The same thing happened with a couple of robins. I didn't go looking for them; they found me. Anyone who has ever tried photographing robins knows they rarely stay in one place for more than a few seconds. These two seemed perfectly content to let me stand there taking photographs until I had several I was genuinely happy with. Those photographs have already become more than pictures. They've inspired a journal page and even a writing prompt. Once again, curiosity quietly opened another creative door.


 That's a very different definition of adventure, and I think many of you will recognize yourselves in it. There are so many things to see if we simply spend the time looking. I don't think these discoveries were hidden. They had probably been there all along. I just wasn't paying enough attention to notice them.

As I looked back over the week, it occurred to me that my adventures naturally fell into two groups. There were the larger adventures, like turning down an unfamiliar street just to see where it led. Then there were the smaller adventures—the discoveries that only happened because I'd made that choice in the first place.

Maybe that's the real lesson. Adventure doesn't always ask us to go farther. Sometimes it simply asks us to look more closely.

Today's adventure can be solitary and unplanned, like wandering down an unfamiliar street. Tomorrow's adventure could be shared and planned—a family meal, a movie, laughter, and time together. It is becoming clear to me that adventure isn't one thing. Sometimes it's wandering without a destination. Sometimes it's making time for the people you love. Sometimes it's both.

As I was writing about my week, I found myself thinking that my July theme of Freedom & Play has quietly been present all along. Freedom isn't just choosing a different street to walk down. It's also giving yourself permission to be curious, to linger, to photograph an empty storefront because it means something to you, and to let an ordinary Friday afternoon become part of your story.

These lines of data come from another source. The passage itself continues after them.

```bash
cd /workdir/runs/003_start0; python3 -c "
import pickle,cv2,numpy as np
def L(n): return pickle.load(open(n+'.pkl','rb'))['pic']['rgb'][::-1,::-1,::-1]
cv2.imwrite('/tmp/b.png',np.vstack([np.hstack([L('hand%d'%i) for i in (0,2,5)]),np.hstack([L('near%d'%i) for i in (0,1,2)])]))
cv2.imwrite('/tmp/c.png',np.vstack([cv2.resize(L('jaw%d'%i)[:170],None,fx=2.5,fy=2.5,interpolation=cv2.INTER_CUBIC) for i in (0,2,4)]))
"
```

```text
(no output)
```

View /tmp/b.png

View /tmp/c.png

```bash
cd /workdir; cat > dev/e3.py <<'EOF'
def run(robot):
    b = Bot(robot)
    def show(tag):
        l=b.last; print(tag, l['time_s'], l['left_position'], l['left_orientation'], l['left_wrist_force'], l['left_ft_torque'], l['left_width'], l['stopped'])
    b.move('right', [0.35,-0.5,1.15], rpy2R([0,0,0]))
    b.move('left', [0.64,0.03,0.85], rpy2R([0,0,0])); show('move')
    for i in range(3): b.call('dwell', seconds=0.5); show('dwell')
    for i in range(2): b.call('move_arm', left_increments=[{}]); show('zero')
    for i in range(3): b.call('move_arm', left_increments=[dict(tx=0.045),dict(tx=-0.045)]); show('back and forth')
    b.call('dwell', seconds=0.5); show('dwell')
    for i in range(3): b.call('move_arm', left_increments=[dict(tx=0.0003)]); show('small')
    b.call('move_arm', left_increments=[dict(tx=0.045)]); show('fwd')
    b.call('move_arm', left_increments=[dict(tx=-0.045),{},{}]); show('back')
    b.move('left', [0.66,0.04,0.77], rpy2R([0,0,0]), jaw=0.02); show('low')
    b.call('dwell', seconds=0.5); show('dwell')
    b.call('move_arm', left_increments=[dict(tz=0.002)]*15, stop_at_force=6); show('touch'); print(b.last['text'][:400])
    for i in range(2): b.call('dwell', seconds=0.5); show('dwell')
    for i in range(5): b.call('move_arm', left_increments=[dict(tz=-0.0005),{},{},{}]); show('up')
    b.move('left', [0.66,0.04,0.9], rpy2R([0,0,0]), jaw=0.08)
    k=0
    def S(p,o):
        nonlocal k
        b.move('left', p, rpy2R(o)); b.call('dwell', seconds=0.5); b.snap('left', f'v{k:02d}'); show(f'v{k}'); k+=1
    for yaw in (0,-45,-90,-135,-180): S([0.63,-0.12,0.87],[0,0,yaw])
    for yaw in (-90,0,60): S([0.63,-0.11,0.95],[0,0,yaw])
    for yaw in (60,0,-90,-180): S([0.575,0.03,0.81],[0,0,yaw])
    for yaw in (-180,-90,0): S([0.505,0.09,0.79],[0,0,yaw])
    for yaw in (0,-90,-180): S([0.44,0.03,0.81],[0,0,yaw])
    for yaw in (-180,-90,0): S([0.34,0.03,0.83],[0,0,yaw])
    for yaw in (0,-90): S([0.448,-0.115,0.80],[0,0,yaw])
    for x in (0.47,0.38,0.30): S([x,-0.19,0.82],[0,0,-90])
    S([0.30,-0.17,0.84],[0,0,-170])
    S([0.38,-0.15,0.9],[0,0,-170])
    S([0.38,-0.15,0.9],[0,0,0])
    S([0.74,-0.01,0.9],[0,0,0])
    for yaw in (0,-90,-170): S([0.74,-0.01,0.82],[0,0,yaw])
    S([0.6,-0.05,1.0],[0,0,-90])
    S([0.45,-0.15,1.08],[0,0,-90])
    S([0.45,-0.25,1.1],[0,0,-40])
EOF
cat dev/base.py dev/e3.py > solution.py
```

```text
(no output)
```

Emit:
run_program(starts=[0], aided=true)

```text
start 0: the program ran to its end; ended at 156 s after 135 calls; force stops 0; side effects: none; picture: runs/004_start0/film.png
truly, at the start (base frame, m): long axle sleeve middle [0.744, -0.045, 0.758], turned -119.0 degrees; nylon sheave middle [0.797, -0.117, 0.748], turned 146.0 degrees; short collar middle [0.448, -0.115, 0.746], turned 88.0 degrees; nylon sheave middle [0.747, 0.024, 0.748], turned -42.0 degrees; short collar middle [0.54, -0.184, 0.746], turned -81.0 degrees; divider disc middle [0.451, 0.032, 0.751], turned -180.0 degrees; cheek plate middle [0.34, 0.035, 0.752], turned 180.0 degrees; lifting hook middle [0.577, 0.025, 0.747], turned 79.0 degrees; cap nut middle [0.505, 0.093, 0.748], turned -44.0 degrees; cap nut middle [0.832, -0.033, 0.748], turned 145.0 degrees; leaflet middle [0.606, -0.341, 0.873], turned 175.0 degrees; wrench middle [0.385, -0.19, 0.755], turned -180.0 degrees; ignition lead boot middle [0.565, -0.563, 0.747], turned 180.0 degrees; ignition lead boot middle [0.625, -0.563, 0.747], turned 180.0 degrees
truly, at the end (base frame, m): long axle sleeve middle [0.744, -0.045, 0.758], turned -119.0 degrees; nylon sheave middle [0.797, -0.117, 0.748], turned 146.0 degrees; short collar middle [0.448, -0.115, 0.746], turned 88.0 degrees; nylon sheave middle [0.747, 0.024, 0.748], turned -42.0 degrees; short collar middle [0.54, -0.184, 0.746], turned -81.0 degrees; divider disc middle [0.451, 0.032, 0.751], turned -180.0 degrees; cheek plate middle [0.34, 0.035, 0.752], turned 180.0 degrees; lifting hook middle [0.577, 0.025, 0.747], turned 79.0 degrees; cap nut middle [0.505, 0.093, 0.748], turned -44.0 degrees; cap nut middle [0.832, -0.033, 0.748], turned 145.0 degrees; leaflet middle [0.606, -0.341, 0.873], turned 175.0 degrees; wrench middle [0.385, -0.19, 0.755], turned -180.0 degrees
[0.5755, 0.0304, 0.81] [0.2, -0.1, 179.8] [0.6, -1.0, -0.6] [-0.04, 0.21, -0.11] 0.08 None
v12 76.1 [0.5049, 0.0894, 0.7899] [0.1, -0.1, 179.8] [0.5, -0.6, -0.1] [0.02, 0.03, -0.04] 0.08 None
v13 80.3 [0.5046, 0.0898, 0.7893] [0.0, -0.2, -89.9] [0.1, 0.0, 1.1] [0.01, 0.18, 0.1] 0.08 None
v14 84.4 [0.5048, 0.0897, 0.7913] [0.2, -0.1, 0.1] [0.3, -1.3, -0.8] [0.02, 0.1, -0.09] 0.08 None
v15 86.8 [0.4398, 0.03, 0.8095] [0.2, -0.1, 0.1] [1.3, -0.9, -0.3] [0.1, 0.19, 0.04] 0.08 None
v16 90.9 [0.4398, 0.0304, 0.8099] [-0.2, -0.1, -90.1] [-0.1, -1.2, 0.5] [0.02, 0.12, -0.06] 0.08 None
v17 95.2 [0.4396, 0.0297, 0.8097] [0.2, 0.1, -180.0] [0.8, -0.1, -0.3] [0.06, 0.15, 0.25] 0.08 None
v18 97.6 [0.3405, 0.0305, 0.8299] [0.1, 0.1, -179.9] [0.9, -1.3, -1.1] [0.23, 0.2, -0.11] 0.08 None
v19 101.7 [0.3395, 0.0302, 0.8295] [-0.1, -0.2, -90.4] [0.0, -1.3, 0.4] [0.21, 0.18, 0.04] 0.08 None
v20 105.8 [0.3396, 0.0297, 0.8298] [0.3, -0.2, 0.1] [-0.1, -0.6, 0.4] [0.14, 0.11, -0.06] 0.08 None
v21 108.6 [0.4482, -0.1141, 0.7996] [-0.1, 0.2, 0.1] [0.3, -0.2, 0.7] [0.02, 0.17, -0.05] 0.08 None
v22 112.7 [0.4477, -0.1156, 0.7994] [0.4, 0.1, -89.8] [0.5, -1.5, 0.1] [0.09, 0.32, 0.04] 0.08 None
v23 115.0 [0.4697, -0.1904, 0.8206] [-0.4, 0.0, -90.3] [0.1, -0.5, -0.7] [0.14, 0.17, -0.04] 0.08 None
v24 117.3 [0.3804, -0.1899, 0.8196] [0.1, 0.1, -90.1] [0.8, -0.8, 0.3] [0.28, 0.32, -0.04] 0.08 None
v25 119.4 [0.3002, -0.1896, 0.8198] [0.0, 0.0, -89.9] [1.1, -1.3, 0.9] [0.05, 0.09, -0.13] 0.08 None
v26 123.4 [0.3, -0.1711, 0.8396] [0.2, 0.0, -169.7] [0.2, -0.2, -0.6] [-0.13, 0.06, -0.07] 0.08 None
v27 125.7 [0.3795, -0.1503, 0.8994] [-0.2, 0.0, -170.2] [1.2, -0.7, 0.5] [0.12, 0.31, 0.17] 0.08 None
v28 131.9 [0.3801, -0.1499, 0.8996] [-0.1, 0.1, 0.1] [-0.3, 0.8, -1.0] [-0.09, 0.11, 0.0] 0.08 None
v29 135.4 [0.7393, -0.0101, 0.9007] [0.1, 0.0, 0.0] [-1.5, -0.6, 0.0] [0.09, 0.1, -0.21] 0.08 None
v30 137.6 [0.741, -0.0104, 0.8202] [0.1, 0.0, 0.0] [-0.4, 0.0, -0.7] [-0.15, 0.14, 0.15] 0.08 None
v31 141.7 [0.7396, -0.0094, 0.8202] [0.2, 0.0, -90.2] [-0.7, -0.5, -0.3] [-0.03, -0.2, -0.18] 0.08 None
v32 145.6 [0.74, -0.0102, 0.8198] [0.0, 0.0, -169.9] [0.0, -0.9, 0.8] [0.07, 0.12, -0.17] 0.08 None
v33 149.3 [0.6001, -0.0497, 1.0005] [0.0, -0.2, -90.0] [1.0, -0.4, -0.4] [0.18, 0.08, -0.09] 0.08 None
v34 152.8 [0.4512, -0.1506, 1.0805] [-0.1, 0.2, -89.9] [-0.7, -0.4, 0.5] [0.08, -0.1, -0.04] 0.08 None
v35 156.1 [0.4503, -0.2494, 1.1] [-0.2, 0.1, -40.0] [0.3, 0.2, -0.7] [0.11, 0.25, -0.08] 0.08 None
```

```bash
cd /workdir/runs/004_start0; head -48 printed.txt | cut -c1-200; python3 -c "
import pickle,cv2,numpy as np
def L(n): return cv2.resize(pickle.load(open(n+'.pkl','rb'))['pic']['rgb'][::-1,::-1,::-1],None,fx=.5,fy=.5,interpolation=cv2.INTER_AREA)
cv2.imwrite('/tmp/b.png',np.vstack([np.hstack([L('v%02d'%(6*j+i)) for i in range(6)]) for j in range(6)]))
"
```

Maybe that's the biggest change of all. I used to measure adventure by how far I travelled. Now I measure it by how closely I pay attention.


 So, dear reader, here's an invitation. You don't need to book a holiday or climb a mountain. Your next adventure might begin by taking the long way home, noticing the flowers growing on a neighbour's porch, or turning down a street you've always meant to explore. You may discover, as I have, that the farther you let your curiosity wander, the richer your ordinary days become.